We can never be sure whether it was part of a clever election-time ploy for the good Captain to declare that the 2017 Assembly campaign was the last electoral battle he would fight. Probably, it yielded some emotional dividend. Then, his party wins a comfortable majority and he becomes the Chief Minister and a curious cloud begins gathering over the new government. 

Politics is a game of power, ordinarily fought according to civilised rules of engagement. Therefore, a politician who declares that he would not be around to lead the troops in the next battle chooses to put himself, his leadership and his entire government to some kind of a disadvantage. Such a declaration also invites perceptions of an absentee or part-time chief minister. Anyway, politics is a demanding, exhausting occupation; it can be enormously tiring to stay in the arena, unless one is driven by extreme ideology. The good captain has not yet been accused of ideological fastidiousness. 
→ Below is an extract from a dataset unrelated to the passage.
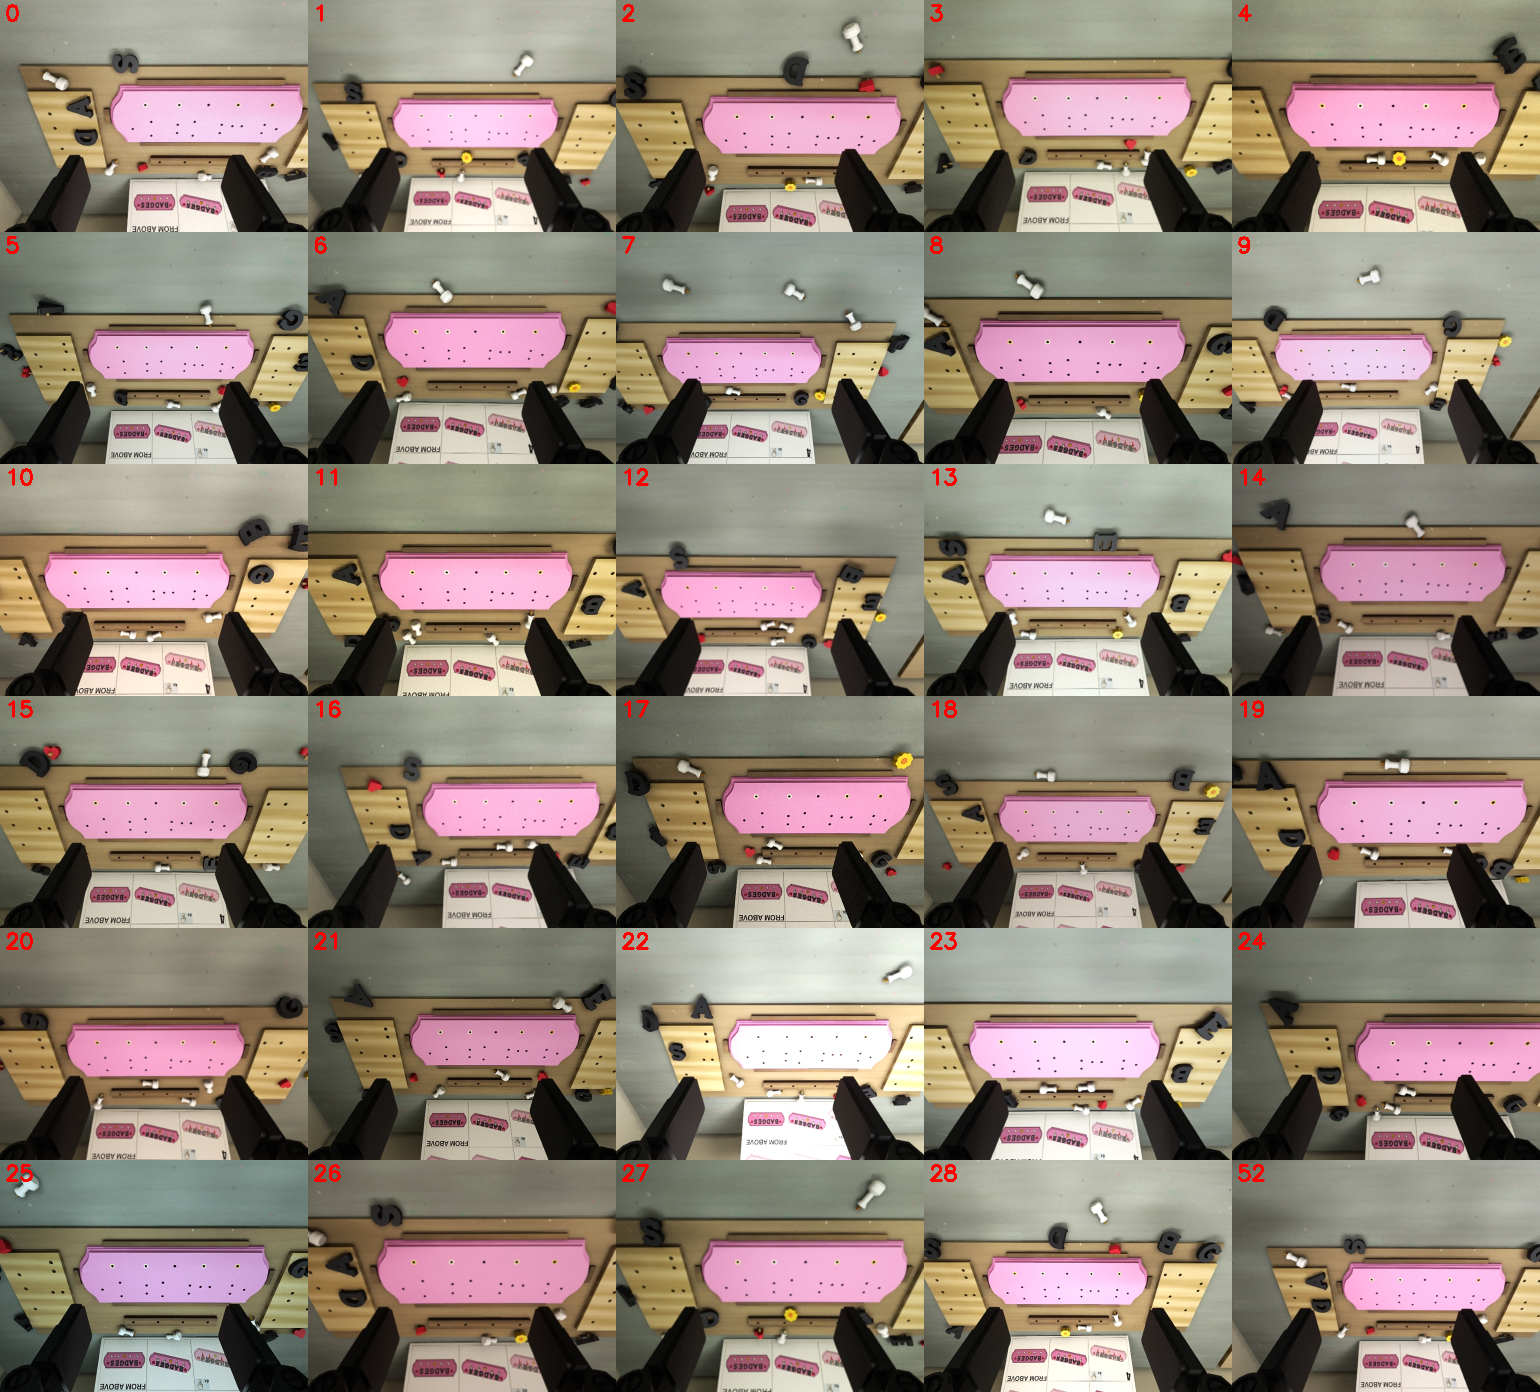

As it is, the life of a Congress chief minister is never without its challenges. Then, there are younger party colleagues who aspire, legitimately, to take his place. Do the younger colleagues render him less than full cooperation and become anxious for the Chief Minister to vacate the chair? The cabinet dynamics become somewhat less settled. 

So, the Captain has done himself and everybody else a favour by retracting a bit. 

And, that should call for coffee. Join me.